A genetic algorithm and queuing theory based methodology for facilities layout problem

Facilities layout, being a significant contributor to manufacturing performance, has been studied many times over the past few decades. Existing studies are mainly based on material handling cost and have neglected several critical variations inherent in a manufacturing system. The static nature of available models has reduced the quality of the estimates of performance and led to not achieving an optimal layout. Using a queuing network model, an established tool to quantify the variations of a system and operational performance factors including work-in-process (WIP) and utilisation, can significantly help decision makers in solving a facilities layout problem.

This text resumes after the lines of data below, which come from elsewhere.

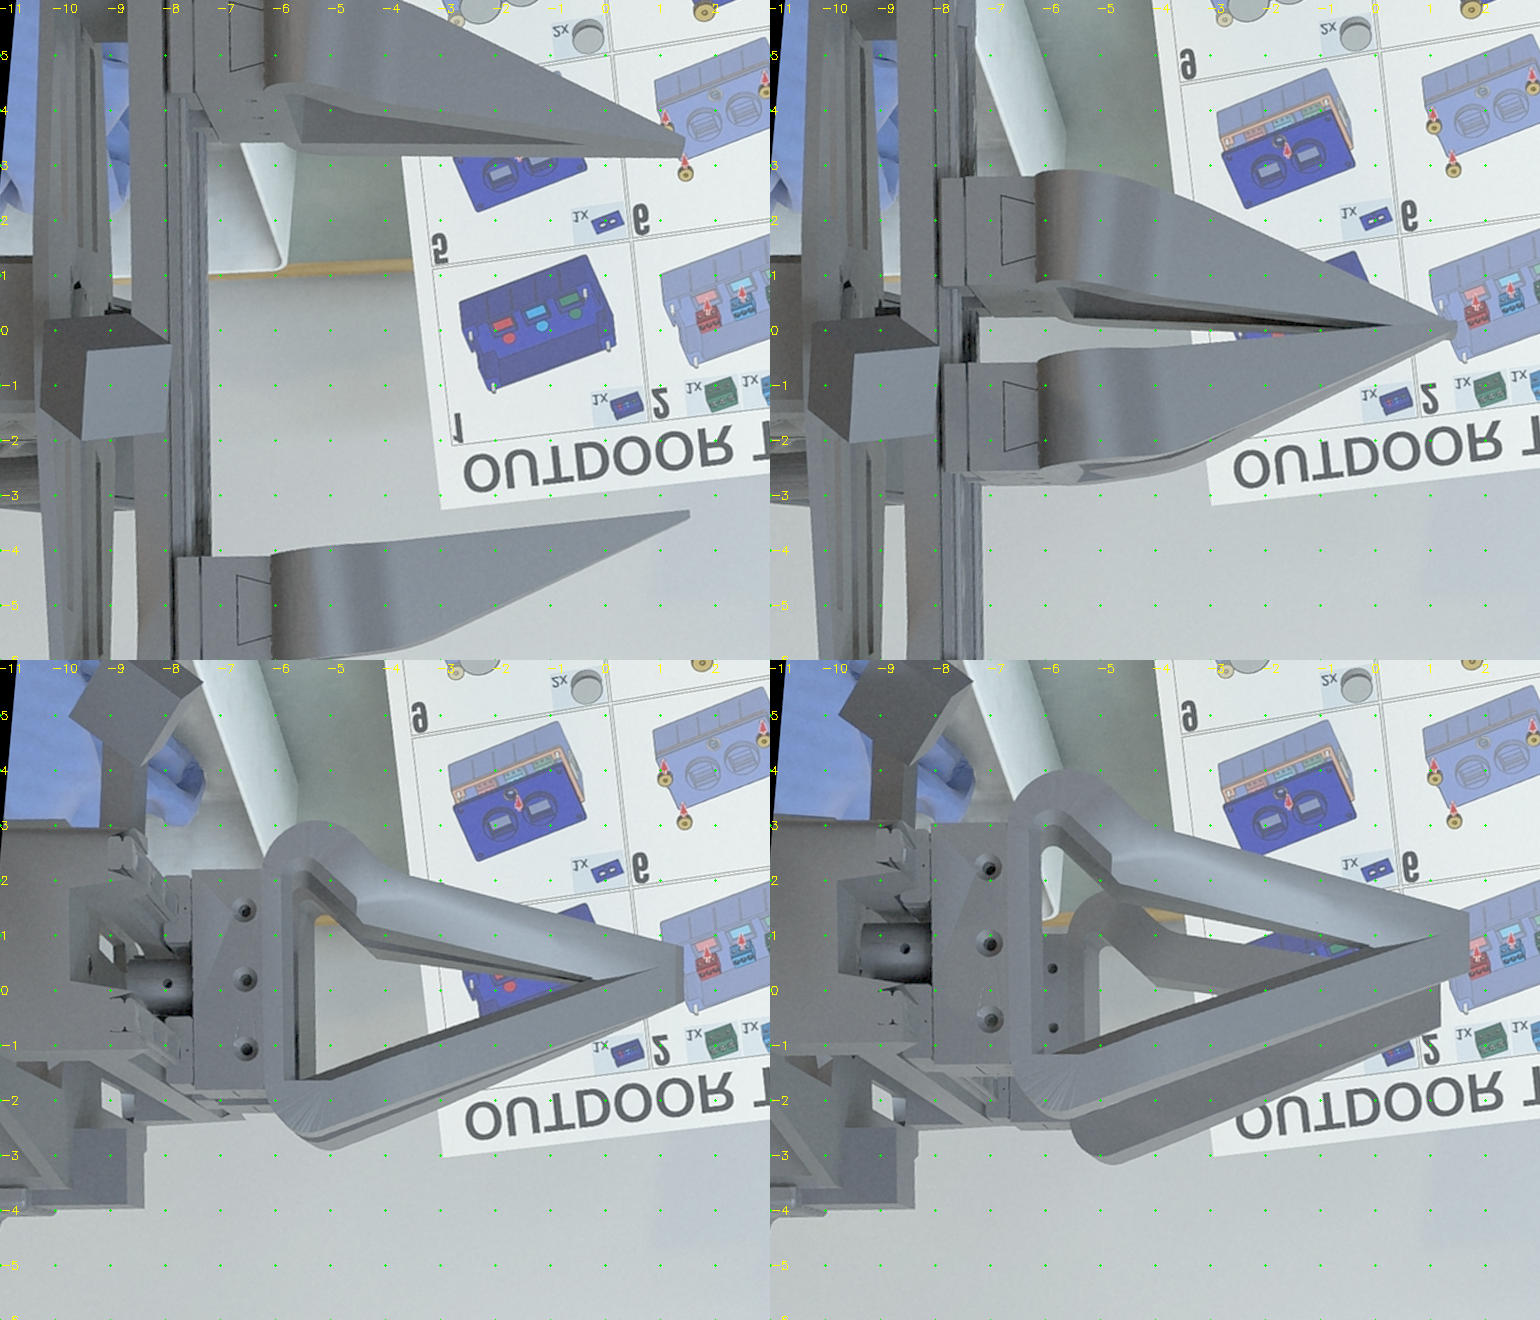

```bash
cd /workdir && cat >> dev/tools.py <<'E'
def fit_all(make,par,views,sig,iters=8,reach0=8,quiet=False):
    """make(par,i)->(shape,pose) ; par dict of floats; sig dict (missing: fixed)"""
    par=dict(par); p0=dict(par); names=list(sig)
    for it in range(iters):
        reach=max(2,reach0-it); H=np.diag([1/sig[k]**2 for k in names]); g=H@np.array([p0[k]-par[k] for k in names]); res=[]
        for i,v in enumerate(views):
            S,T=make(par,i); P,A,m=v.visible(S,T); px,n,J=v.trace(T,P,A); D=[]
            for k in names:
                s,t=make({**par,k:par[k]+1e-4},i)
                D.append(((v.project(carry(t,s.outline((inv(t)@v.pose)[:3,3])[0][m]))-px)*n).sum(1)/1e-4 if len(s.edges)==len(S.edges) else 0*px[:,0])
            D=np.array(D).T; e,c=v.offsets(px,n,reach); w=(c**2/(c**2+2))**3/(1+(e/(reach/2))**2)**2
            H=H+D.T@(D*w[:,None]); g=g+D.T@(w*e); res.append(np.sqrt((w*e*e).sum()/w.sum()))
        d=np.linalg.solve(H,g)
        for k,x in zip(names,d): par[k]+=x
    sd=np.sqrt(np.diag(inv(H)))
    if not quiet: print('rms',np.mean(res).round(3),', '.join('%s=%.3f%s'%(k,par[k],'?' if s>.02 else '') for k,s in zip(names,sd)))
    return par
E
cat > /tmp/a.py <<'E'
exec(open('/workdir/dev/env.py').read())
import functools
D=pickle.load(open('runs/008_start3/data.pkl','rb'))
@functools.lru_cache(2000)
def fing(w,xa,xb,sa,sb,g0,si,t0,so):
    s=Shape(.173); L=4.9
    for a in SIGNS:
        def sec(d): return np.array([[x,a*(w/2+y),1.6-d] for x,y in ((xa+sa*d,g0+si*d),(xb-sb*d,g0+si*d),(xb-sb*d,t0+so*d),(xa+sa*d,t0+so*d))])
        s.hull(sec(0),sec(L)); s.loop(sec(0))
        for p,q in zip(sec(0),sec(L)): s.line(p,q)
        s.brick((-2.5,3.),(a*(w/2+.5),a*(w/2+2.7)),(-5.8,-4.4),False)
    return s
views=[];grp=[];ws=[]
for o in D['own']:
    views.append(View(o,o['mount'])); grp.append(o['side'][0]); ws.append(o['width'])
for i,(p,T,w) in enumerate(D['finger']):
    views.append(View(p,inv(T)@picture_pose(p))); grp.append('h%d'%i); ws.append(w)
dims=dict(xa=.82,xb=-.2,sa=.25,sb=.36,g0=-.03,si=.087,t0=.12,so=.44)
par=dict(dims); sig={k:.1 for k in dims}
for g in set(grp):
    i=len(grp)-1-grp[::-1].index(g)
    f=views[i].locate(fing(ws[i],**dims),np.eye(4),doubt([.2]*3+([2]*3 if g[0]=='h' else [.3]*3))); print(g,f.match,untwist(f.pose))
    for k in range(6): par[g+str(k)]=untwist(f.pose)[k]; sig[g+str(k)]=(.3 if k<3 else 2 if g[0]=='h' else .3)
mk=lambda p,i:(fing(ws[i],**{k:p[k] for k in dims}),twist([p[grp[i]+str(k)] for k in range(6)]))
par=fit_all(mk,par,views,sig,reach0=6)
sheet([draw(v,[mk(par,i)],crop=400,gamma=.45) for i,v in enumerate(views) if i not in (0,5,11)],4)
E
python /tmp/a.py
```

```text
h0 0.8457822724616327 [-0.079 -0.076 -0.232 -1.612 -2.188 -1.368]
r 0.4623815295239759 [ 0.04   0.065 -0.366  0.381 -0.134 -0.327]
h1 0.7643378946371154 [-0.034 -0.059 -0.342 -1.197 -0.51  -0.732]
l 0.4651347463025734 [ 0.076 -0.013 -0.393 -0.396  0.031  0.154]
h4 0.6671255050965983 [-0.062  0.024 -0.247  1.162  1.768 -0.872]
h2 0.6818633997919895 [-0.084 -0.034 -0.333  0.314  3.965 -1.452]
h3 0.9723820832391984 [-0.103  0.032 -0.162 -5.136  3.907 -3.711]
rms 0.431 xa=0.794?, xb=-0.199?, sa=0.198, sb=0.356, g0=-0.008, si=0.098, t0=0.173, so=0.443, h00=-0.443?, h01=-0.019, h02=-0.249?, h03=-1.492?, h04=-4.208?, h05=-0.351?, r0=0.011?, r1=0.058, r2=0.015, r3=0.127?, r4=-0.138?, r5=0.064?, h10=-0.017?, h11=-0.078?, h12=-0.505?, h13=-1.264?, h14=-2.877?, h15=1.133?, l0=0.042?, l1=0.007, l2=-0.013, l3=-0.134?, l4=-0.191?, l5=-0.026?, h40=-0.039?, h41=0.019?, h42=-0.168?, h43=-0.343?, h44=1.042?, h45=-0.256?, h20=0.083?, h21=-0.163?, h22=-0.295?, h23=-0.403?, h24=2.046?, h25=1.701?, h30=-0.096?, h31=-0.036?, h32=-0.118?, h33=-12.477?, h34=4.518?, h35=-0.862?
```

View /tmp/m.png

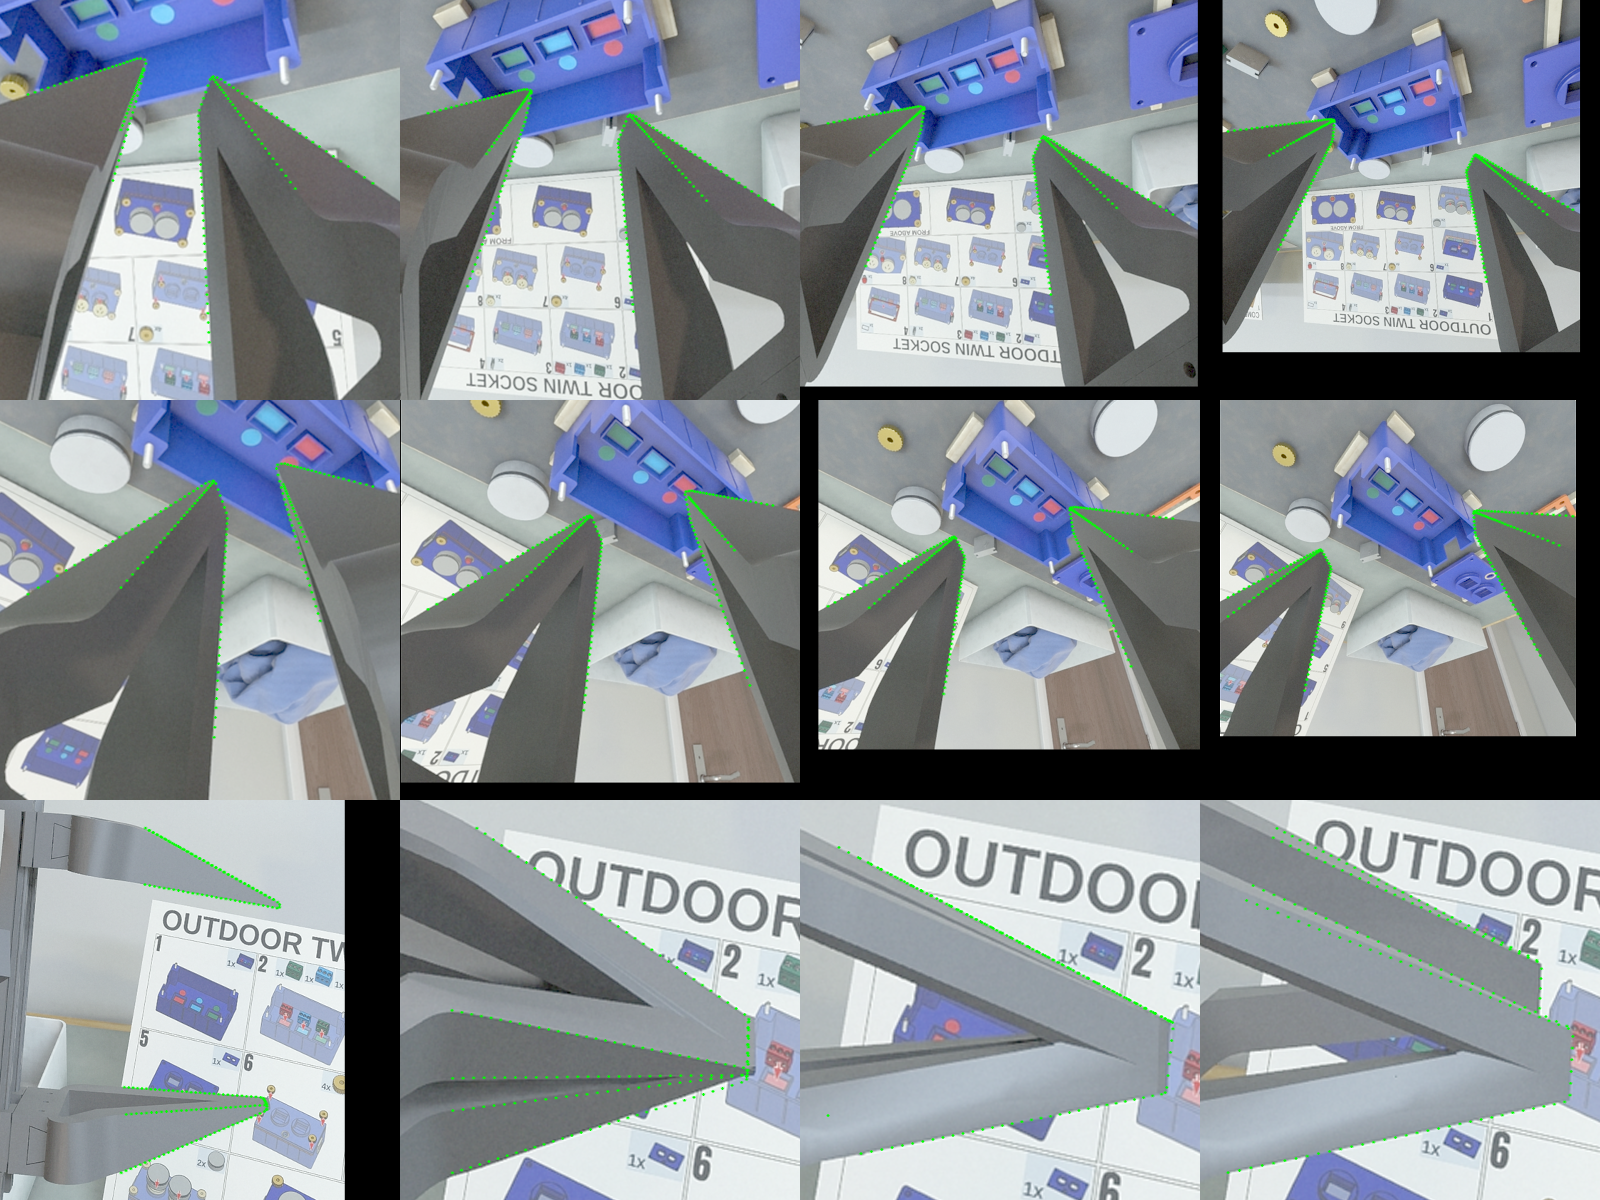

The queuing model utilised in this paper is our extension to the existing models through incorporating concurrently several operational features: availability of raw material, alternate routing of parts, effectiveness of a maintenance facility, quality of products, availability of processing tools and material handling equipment. On the other hand, a queuing model is not an optimisation tool in itself. A genetic algorithm, an effective search process for exploring a large search space, has been selected and implemented to solve the layout problem modelled with queuing theory. This combination provides a unique opportunity to consider the stochastic variations while achieving a good layout. A layout problem with unequal area facilities is considered in this paper. A good layout solution is the one which minimises the following four parameters: WIP cost, material handling cost, deviation cost, and relocation cost. Observations from experimental analysis are also reported in this paper. Our proposed methodology demonstrates that it has a potential to integrate several related decision-making problems in a unified framework.